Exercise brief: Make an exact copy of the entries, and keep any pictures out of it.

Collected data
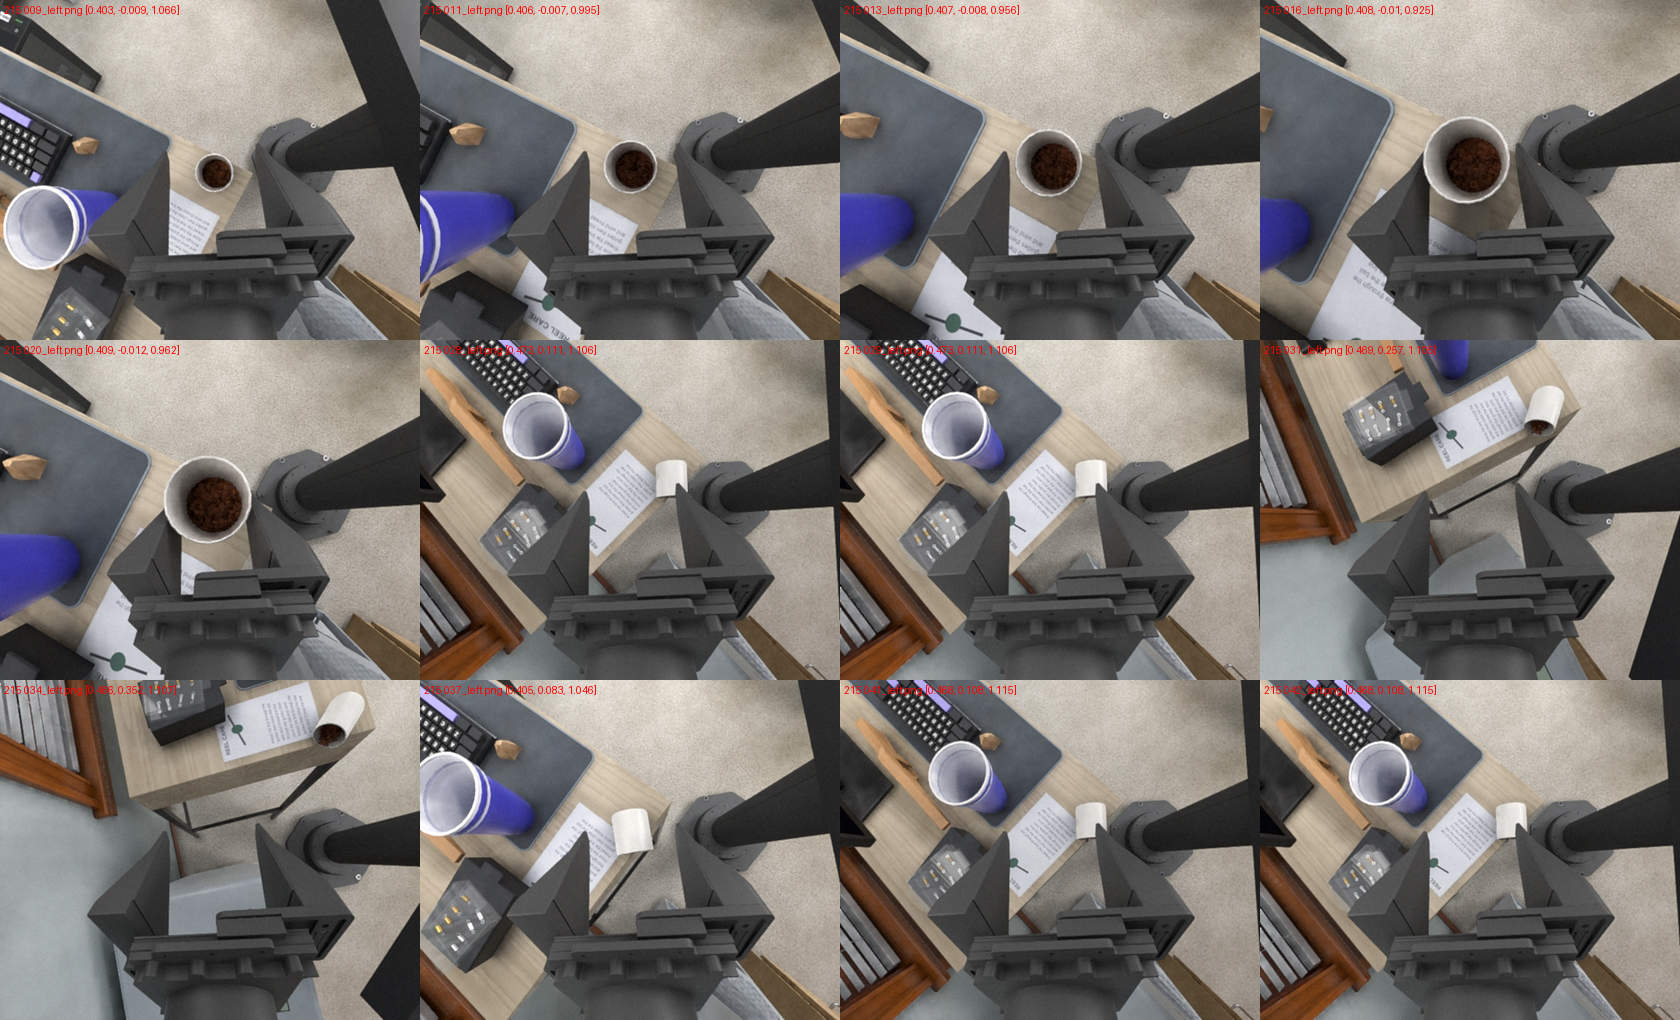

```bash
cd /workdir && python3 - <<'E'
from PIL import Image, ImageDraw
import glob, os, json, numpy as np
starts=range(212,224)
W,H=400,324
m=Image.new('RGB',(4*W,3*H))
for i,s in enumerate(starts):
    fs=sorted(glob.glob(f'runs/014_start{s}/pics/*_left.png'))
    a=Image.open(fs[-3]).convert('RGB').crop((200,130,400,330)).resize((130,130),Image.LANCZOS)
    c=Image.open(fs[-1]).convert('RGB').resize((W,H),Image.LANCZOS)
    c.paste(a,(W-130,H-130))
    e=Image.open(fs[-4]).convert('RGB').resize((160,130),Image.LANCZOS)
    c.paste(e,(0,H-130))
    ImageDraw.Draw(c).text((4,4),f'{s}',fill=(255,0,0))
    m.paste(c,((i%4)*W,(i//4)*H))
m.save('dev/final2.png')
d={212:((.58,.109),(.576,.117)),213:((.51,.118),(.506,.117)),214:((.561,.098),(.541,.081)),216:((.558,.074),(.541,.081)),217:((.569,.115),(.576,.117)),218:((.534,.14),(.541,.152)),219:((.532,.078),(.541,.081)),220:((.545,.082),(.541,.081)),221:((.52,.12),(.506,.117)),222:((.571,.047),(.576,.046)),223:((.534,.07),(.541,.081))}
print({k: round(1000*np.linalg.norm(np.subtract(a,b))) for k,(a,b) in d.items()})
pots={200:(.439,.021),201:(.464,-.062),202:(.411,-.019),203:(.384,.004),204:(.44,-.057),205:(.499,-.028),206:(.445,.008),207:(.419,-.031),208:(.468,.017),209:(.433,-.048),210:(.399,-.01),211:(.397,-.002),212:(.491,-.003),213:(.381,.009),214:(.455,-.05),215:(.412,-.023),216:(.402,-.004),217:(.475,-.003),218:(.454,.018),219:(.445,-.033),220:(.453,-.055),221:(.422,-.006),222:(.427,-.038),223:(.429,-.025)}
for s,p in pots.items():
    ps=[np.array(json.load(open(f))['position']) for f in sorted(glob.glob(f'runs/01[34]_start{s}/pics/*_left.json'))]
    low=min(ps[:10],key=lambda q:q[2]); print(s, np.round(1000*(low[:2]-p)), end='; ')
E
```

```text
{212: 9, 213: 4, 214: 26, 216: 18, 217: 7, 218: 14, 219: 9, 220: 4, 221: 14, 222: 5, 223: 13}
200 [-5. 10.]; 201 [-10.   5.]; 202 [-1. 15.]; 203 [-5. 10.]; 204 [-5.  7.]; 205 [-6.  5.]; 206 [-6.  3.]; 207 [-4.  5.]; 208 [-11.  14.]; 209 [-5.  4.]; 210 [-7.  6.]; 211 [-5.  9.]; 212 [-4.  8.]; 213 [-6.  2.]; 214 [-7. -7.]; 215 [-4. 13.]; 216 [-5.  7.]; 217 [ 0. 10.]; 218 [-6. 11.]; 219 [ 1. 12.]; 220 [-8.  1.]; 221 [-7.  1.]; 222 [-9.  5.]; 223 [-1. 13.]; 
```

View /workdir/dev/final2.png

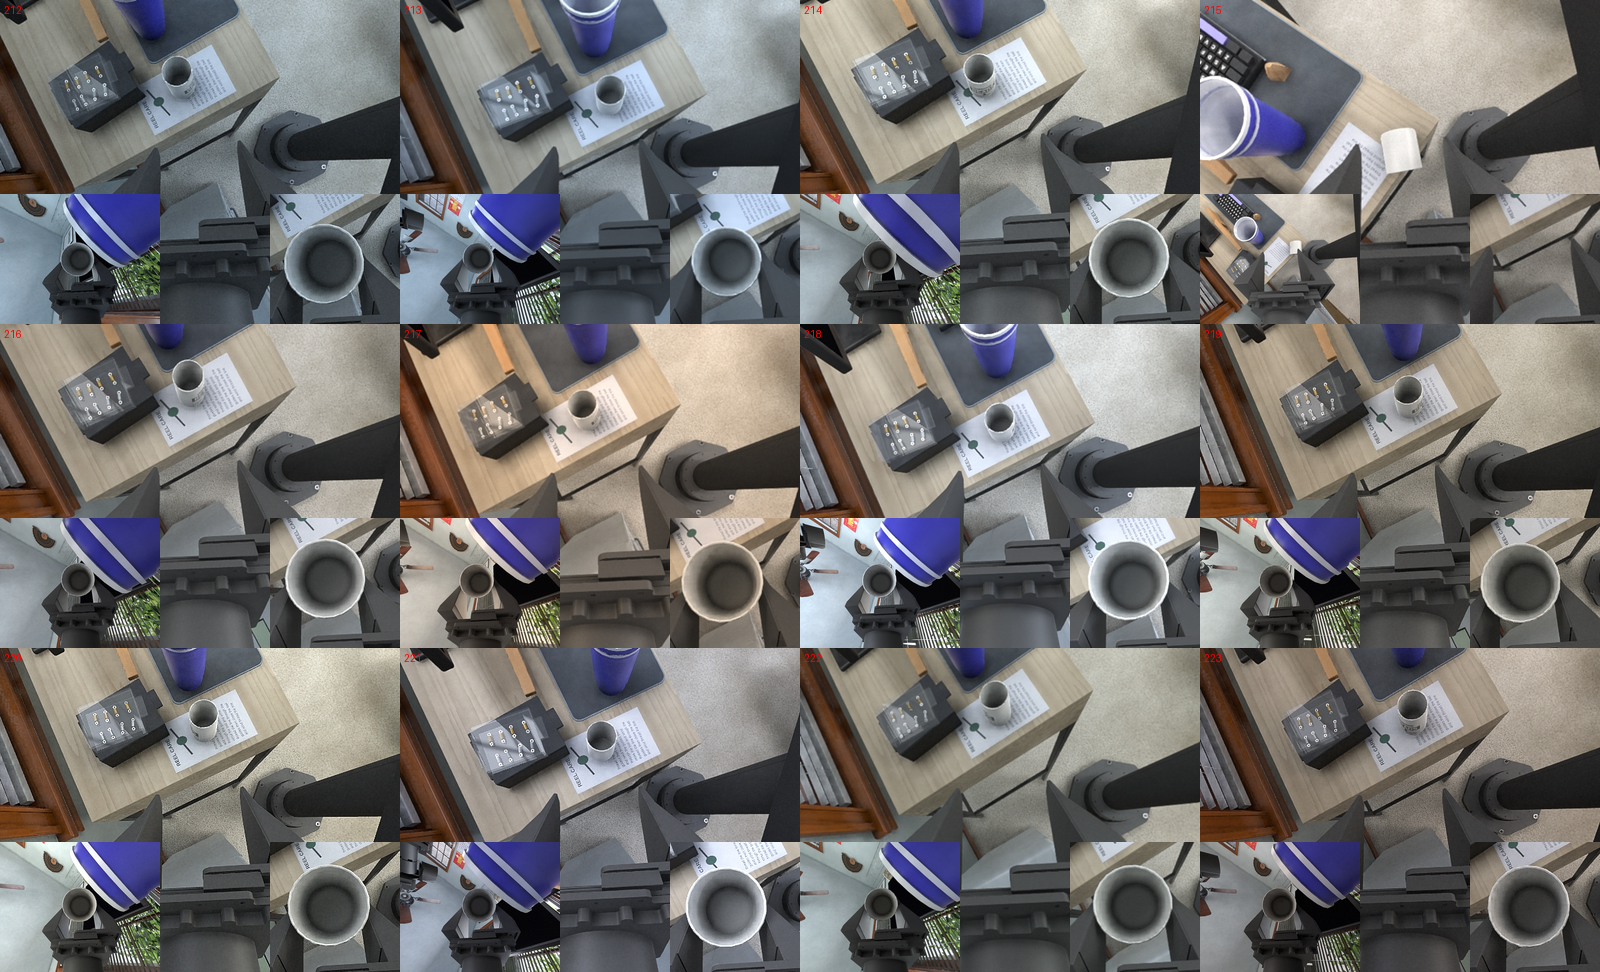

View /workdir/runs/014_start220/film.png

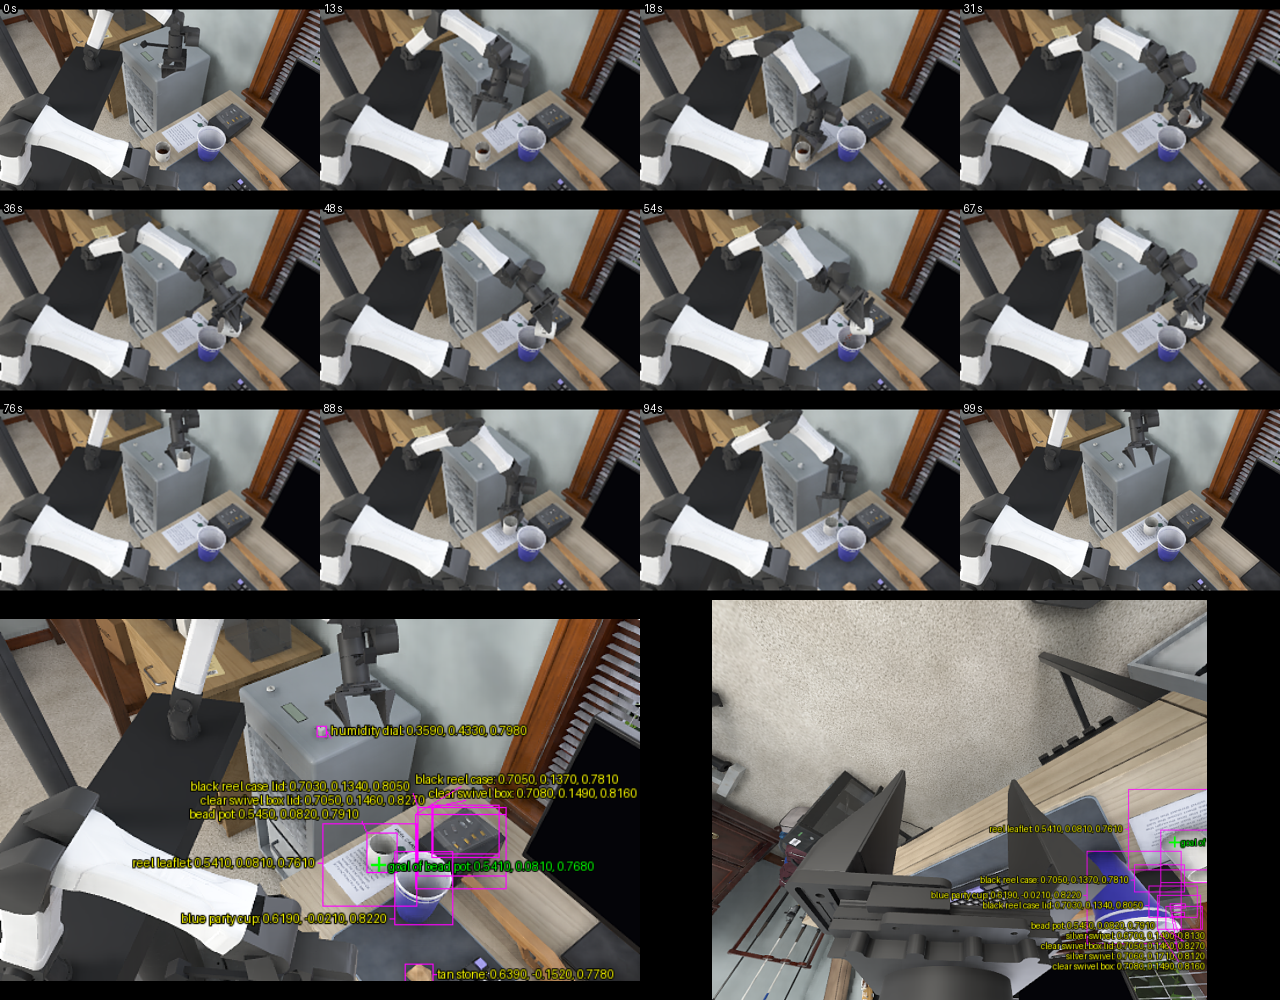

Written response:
```bash
cd /workdir && python3 - <<'E'
from PIL import Image, ImageDraw
import glob, os, json, numpy as np
starts=range(212,224)
W,H=400,324
m=Image.new('RGB',(4*W,3*H))
for i,s in enumerate(starts):
    fs=sorted(glob.glob(f'runs/014_start{s}/pics/*_left.png'))
    a=Image.open(fs[-3]).convert('RGB').crop((200,130,400,330)).resize((130,130),Image.LANCZOS)
    c=Image.open(fs[-1]).convert('RGB').resize((W,H),Image.LANCZOS)
    c.paste(a,(W-130,H-130))
    e=Image.open(fs[-4]).convert('RGB').resize((160,130),Image.LANCZOS)
    c.paste(e,(0,H-130))
    ImageDraw.Draw(c).text((4,4),f'{s}',fill=(255,0,0))
    m.paste(c,((i%4)*W,(i//4)*H))
m.save('dev/final2.png')
d={212:((.58,.109),(.576,.117)),213:((.51,.118),(.506,.117)),214:((.561,.098),(.541,.081)),216:((.558,.074),(.541,.081)),217:((.569,.115),(.576,.117)),218:((.534,.14),(.541,.152)),219:((.532,.078),(.541,.081)),220:((.545,.082),(.541,.081)),221:((.52,.12),(.506,.117)),222:((.571,.047),(.576,.046)),223:((.534,.07),(.541,.081))}
print({k: round(1000*np.linalg.norm(np.subtract(a,b))) for k,(a,b) in d.items()})
pots={200:(.439,.021),201:(.464,-.062),202:(.411,-.019),203:(.384,.004),204:(.44,-.057),205:(.499,-.028),206:(.445,.008),207:(.419,-.031),208:(.468,.017),209:(.433,-.048),210:(.399,-.01),211:(.397,-.002),212:(.491,-.003),213:(.381,.009),214:(.455,-.05),215:(.412,-.023),216:(.402,-.004),217:(.475,-.003),218:(.454,.018),219:(.445,-.033),220:(.453,-.055),221:(.422,-.006),222:(.427,-.038),223:(.429,-.025)}
for s,p in pots.items():
    ps=[np.array(json.load(open(f))['position']) for f in sorted(glob.glob(f'runs/01[34]_start{s}/pics/*_left.json'))]
    low=min(ps[:10],key=lambda q:q[2]); print(s, np.round(1000*(low[:2]-p)), end='; ')
E
```

```text
{212: 9, 213: 4, 214: 26, 216: 18, 217: 7, 218: 14, 219: 9, 220: 4, 221: 14, 222: 5, 223: 13}
200 [-5. 10.]; 201 [-10.   5.]; 202 [-1. 15.]; 203 [-5. 10.]; 204 [-5.  7.]; 205 [-6.  5.]; 206 [-6.  3.]; 207 [-4.  5.]; 208 [-11.  14.]; 209 [-5.  4.]; 210 [-7.  6.]; 211 [-5.  9.]; 212 [-4.  8.]; 213 [-6.  2.]; 214 [-7. -7.]; 215 [-4. 13.]; 216 [-5.  7.]; 217 [ 0. 10.]; 218 [-6. 11.]; 219 [ 1. 12.]; 220 [-8.  1.]; 221 [-7.  1.]; 222 [-9.  5.]; 223 [-1. 13.]; 
```

View /workdir/dev/final2.png


View /workdir/runs/014_start220/film.png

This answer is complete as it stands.